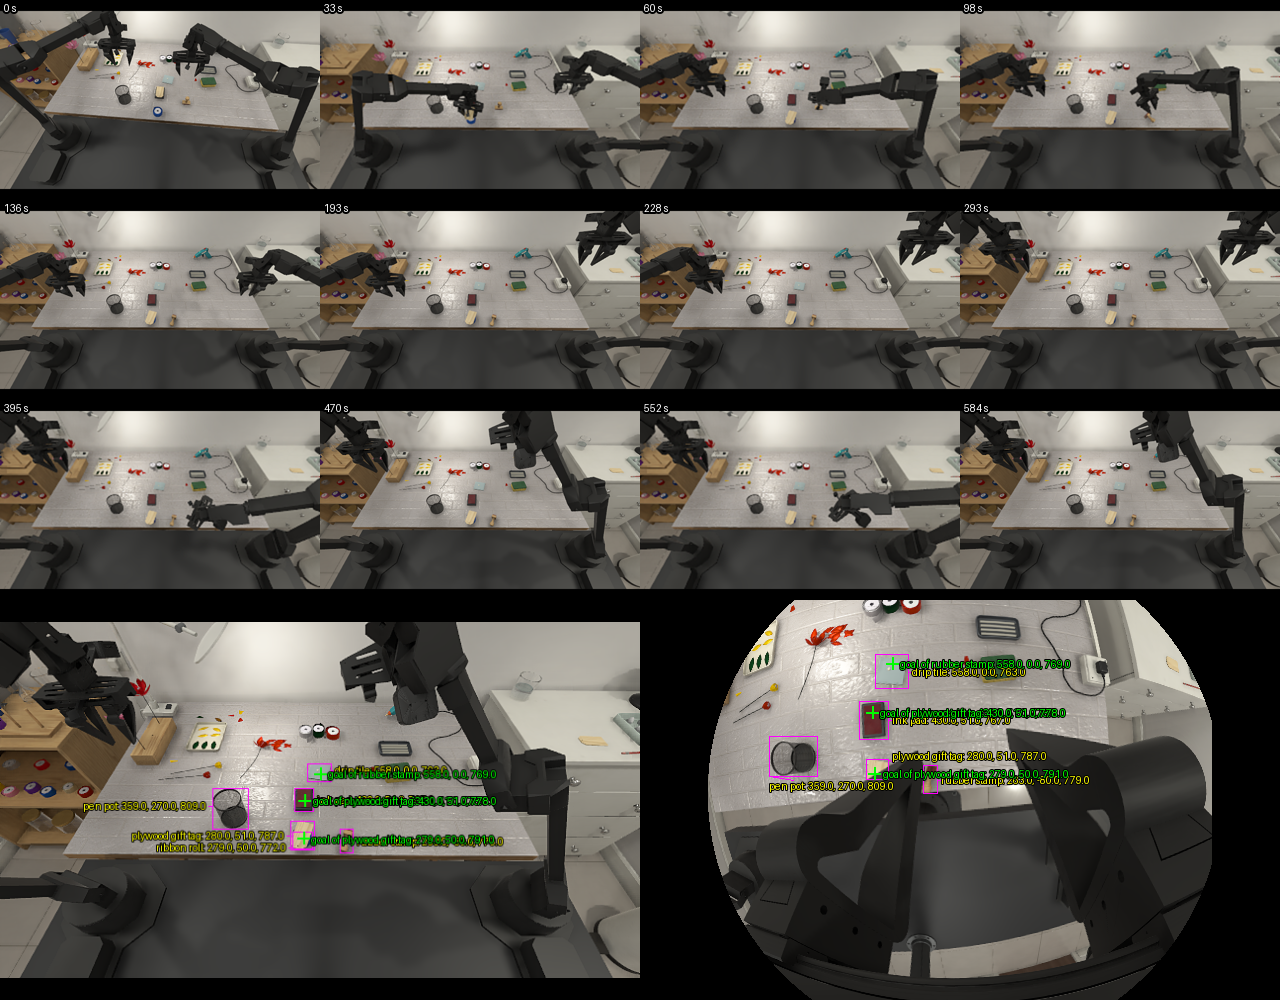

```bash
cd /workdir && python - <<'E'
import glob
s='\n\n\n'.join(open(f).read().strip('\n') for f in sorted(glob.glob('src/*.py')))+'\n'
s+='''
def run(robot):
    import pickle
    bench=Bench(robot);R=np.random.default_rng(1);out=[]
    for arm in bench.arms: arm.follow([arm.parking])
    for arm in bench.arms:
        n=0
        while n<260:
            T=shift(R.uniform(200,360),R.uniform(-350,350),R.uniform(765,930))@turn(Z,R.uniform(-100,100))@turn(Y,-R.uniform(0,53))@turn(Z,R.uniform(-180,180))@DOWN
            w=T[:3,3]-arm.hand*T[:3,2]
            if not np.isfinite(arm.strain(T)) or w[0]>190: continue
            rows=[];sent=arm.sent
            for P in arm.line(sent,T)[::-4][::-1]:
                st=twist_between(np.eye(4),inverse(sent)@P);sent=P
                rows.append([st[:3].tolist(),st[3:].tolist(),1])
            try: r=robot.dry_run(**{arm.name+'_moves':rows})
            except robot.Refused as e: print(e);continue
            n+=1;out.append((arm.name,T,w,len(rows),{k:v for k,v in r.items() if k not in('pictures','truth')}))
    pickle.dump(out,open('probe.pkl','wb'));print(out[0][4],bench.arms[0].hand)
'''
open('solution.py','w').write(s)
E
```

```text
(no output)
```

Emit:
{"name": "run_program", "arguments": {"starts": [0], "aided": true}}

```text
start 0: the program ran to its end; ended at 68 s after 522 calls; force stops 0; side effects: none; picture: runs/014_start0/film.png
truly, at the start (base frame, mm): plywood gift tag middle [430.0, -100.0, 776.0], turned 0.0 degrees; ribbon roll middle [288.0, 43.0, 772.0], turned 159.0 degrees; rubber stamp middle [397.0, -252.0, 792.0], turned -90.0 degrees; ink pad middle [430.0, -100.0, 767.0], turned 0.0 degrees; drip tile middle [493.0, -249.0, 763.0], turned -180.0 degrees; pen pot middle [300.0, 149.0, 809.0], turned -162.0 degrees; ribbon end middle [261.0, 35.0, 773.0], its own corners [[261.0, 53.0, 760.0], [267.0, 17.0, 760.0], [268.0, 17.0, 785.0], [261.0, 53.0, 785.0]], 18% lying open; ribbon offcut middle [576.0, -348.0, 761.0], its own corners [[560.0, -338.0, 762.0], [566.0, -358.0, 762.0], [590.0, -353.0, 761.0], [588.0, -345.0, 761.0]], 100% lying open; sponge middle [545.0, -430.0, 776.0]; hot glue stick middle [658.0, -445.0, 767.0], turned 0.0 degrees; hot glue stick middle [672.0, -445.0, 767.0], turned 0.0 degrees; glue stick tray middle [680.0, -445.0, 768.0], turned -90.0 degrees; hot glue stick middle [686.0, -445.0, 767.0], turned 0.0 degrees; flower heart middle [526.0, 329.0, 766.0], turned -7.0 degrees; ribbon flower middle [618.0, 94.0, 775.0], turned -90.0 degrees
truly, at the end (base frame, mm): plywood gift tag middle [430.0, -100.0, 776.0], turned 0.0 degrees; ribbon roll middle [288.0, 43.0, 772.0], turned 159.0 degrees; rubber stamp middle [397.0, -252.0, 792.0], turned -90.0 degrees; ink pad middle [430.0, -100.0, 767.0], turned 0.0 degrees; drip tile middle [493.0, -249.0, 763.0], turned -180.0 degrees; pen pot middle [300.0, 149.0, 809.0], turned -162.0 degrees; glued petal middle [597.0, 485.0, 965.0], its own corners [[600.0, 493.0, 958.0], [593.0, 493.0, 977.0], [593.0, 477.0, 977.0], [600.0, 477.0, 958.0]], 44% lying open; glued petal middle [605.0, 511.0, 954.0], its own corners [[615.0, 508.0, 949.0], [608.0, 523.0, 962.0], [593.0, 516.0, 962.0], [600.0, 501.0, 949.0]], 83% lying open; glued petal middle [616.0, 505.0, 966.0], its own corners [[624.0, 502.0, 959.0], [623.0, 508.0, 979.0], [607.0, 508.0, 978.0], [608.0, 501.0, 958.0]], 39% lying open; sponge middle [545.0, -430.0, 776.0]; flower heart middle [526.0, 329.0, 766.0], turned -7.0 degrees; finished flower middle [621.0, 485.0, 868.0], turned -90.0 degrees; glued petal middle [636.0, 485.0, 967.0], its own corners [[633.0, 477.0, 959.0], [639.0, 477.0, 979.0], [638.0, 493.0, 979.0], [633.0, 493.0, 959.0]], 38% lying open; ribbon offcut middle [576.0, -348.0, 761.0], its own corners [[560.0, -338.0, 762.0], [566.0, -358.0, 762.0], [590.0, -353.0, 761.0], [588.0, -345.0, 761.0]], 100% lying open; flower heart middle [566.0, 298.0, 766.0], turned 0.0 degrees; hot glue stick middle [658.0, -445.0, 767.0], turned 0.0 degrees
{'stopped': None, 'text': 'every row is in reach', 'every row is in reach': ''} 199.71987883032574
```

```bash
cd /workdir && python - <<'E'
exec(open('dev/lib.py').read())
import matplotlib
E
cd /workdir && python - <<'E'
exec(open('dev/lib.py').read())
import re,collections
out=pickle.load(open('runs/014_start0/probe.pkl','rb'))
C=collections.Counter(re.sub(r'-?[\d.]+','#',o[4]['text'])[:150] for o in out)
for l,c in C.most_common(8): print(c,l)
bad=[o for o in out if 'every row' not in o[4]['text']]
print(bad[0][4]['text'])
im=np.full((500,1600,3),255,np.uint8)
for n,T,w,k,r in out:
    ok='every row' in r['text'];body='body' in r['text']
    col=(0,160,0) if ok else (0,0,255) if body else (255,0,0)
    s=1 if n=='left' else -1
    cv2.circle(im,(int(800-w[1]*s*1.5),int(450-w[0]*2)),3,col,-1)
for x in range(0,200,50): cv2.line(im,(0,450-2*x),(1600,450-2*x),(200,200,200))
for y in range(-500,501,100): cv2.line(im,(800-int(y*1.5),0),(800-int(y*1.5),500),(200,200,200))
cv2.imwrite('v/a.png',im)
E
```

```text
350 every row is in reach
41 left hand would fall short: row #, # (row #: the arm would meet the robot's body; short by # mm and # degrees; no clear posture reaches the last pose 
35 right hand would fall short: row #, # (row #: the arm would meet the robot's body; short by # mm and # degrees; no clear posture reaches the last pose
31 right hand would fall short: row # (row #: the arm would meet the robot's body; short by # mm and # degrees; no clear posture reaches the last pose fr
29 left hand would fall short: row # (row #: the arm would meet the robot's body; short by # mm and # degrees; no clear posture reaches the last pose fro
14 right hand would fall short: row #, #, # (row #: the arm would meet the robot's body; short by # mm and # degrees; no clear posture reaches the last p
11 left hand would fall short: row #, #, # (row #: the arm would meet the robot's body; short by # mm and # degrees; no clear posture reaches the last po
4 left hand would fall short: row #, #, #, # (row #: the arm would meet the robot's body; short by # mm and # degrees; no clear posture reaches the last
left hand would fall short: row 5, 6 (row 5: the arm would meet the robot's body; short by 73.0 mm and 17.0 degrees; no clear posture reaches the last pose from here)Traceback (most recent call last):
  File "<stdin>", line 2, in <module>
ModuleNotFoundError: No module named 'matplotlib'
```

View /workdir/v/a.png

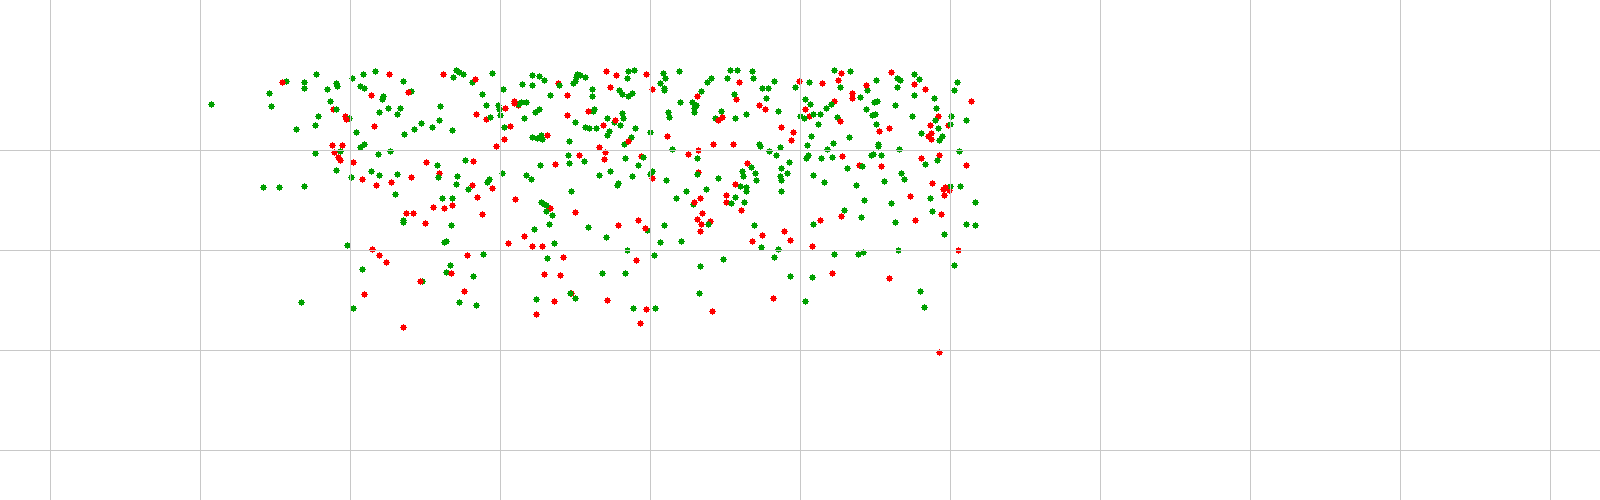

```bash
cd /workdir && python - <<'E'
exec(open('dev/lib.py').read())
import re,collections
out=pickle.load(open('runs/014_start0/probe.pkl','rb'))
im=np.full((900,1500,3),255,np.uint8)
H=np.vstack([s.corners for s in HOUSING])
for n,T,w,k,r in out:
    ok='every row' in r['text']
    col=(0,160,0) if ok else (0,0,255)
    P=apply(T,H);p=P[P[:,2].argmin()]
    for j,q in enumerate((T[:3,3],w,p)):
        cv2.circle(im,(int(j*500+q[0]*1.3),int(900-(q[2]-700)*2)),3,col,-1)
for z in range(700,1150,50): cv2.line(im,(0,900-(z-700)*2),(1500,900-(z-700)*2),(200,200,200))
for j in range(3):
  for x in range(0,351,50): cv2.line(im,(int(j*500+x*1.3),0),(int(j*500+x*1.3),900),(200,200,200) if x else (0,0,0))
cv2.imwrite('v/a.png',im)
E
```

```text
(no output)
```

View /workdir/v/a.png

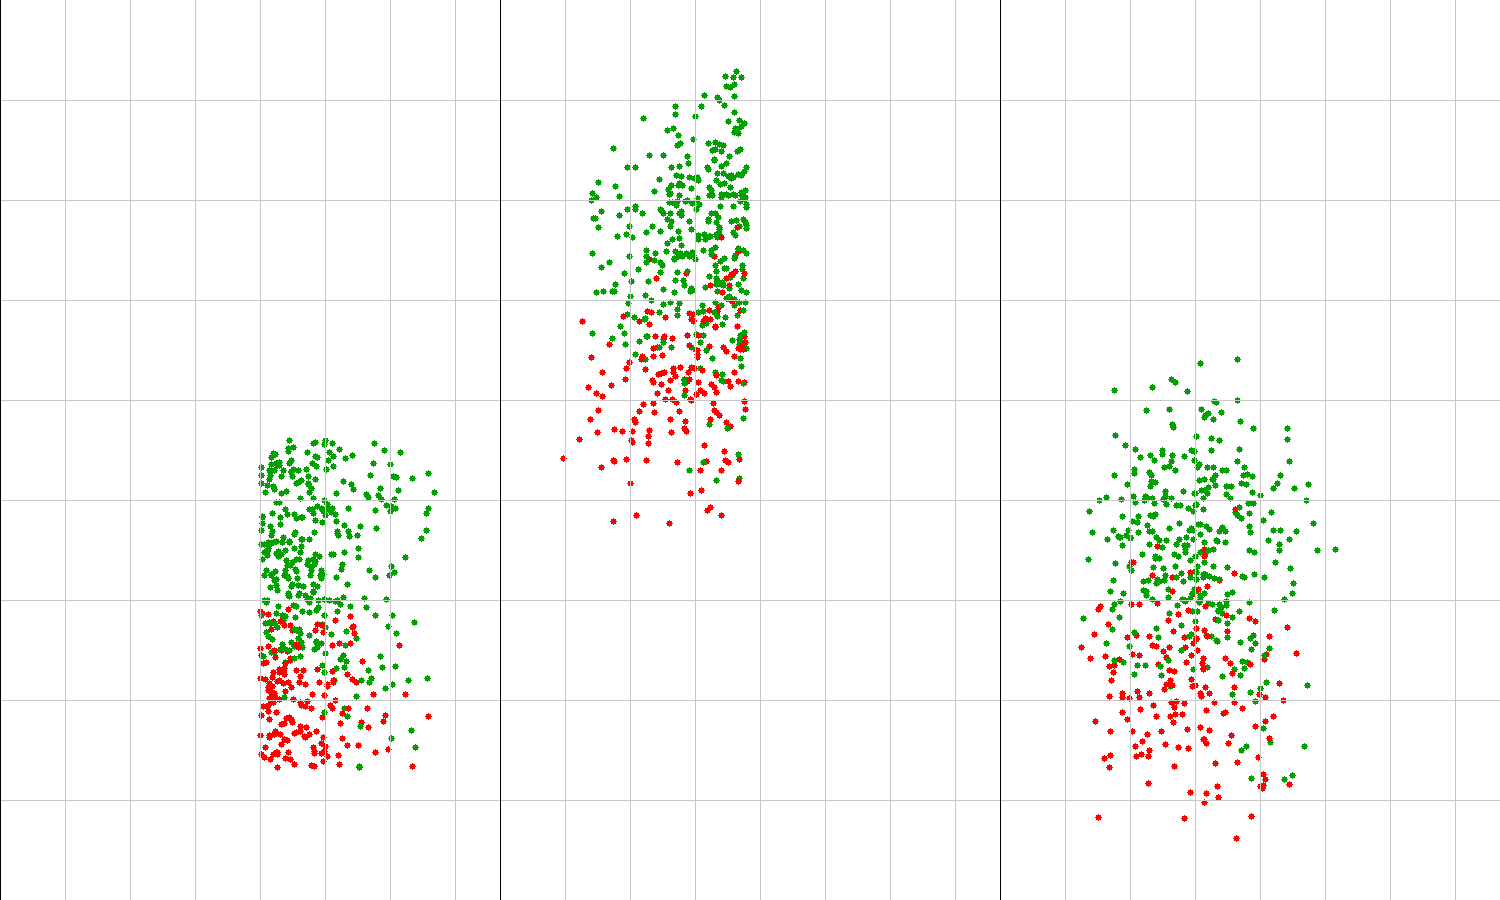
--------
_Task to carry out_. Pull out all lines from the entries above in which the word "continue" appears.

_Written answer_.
            if not np.isfinite(arm.strain(T)) or w[0]>190: continue
            except robot.Refused as e: print(e);continue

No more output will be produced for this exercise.